PICTURE OF MATT SIGNING MY POSTER:
Then as he was finishing up signing my poster, I told him, “When you do get a chance to go through them, you’ll notice that a lot of the pictures they drew are of people drowning and someone flying in to save them.” He started cracking up and said, “That’s fantastic!” He finished signing my poster and I got a pic with him. And before I left, he even stopped to reiterate that he would be reading the letters and getting in touch with me on email.
ME WITH MATT
Oh, my God. If I thought that Matt was a cool and genuine person before, that opinion has been multiplied tenfold. What a talented, creative musician as well as a completely and sincerely kind person…WOW. If there was any doubt before (there wasn’t, but still) that I would be a Matt fan for life, that has been totally erased. That conversation was one of those incredible, special memories that I will keep with me forever. F’real.
Then….I got to meet Fish!!!!!!!!!!!! I had been too nervous to go up to him at the Sweetwater show. He just seemed so busy, and I felt as if I would be interrupting him. But today, we got to talk for a quick minute, just about how great I thought the set was. Can I just say that I am going to be SO SAD when Fish is not touring with Matt anymore? When I first read about it, I got tears in my eyes, no shit. It feels like the end of an era.

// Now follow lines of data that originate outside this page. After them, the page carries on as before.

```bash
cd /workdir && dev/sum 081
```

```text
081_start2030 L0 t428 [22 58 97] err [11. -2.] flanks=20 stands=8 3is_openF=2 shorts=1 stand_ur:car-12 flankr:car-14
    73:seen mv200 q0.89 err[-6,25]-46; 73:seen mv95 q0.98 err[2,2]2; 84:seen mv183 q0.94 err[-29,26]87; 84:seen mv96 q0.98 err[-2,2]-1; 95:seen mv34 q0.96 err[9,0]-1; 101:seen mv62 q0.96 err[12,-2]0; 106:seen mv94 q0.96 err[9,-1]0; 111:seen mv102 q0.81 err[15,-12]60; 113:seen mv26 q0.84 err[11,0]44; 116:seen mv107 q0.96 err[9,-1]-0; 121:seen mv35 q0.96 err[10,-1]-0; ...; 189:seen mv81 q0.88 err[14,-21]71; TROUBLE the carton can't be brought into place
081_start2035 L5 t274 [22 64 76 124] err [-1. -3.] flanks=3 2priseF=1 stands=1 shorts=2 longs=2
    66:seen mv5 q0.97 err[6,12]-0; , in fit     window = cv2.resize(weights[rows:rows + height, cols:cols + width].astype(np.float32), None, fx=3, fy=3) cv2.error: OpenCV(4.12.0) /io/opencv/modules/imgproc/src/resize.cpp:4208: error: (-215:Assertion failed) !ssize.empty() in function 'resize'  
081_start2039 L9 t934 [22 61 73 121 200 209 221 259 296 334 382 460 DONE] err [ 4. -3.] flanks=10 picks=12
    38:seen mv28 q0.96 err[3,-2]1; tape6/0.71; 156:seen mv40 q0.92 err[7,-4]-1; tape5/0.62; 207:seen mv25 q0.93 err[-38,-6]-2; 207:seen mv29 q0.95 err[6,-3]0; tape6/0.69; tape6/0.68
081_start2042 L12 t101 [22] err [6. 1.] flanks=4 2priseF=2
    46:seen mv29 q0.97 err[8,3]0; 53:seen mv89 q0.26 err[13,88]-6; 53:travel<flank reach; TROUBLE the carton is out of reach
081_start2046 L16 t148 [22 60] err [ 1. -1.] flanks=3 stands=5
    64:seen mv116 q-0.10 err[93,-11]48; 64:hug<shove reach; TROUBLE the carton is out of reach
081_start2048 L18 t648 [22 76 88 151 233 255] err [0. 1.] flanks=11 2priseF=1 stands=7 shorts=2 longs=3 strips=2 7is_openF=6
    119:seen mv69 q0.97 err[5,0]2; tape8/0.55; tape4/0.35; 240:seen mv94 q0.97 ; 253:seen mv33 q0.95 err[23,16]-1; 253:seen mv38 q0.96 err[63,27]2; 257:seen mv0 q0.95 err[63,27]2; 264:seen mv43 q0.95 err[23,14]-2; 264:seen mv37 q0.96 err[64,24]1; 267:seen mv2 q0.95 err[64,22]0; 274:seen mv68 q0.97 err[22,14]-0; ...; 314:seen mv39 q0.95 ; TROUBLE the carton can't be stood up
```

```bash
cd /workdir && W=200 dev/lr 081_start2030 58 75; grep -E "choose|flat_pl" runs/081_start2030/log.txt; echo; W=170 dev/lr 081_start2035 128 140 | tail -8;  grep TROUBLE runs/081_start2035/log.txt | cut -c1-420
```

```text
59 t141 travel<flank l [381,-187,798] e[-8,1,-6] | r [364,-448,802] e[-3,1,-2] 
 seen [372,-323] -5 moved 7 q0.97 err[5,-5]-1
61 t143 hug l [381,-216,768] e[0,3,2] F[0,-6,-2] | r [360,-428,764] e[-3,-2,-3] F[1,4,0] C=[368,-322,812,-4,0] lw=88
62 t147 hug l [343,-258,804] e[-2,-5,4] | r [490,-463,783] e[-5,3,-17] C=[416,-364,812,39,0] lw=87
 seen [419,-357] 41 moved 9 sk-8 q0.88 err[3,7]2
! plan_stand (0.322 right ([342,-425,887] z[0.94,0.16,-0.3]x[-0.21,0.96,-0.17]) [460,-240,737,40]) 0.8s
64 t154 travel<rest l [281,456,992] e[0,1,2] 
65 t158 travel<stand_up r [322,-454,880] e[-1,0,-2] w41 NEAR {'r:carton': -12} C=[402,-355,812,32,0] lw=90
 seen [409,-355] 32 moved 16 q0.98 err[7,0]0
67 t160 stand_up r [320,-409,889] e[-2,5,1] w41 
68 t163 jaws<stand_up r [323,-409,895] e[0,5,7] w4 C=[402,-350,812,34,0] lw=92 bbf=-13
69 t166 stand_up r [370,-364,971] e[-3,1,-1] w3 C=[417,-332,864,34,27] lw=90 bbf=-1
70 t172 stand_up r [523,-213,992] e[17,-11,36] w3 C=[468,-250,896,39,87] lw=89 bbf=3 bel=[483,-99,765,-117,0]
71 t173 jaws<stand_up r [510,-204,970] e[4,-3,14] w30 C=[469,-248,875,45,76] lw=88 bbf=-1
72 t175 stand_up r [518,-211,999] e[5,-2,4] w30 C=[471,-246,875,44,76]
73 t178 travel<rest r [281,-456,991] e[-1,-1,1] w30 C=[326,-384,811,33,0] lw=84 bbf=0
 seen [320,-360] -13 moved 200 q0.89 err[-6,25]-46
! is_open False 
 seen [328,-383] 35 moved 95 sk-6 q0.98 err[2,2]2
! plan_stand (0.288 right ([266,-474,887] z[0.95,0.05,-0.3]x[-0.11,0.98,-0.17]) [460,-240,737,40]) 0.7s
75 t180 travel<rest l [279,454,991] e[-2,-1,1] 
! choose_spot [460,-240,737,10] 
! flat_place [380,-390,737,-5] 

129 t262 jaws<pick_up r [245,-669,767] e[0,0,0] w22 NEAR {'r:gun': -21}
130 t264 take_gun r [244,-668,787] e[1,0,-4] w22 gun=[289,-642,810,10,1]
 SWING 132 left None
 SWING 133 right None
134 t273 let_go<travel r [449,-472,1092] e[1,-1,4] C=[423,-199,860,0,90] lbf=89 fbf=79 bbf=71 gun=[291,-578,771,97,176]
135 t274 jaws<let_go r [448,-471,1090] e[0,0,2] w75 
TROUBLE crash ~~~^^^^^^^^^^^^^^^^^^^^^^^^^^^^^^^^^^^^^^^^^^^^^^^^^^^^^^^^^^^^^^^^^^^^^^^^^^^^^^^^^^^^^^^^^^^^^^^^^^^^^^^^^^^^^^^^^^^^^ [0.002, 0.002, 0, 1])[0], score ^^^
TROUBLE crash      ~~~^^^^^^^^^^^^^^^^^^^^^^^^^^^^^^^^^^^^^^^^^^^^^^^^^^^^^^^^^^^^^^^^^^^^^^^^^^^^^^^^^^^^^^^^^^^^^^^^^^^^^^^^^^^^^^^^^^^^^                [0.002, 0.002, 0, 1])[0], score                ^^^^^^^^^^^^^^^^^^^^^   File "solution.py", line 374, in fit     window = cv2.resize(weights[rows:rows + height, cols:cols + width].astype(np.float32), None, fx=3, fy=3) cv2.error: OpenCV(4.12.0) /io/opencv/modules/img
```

Anyway, today, I took a picture with him, and the sun was shining really bright in our eyes. After the pic was snapped, he said, “Wait, I think I blinked. The sun is…wow.” So, we turned, which ended up being better anyway, because then the ocean was in the background. Pretty! But I thought that was so nice…his being concerned that the picture turned out OK, even though it wasn’t his picture, and even though it took extra time to turn and take it again. What a sweetheart!
ME WITH FISH!!!!
Anyway, like I said, what an incredible day!
And three Matt concerts in one month…damn, why can’t all months be like this?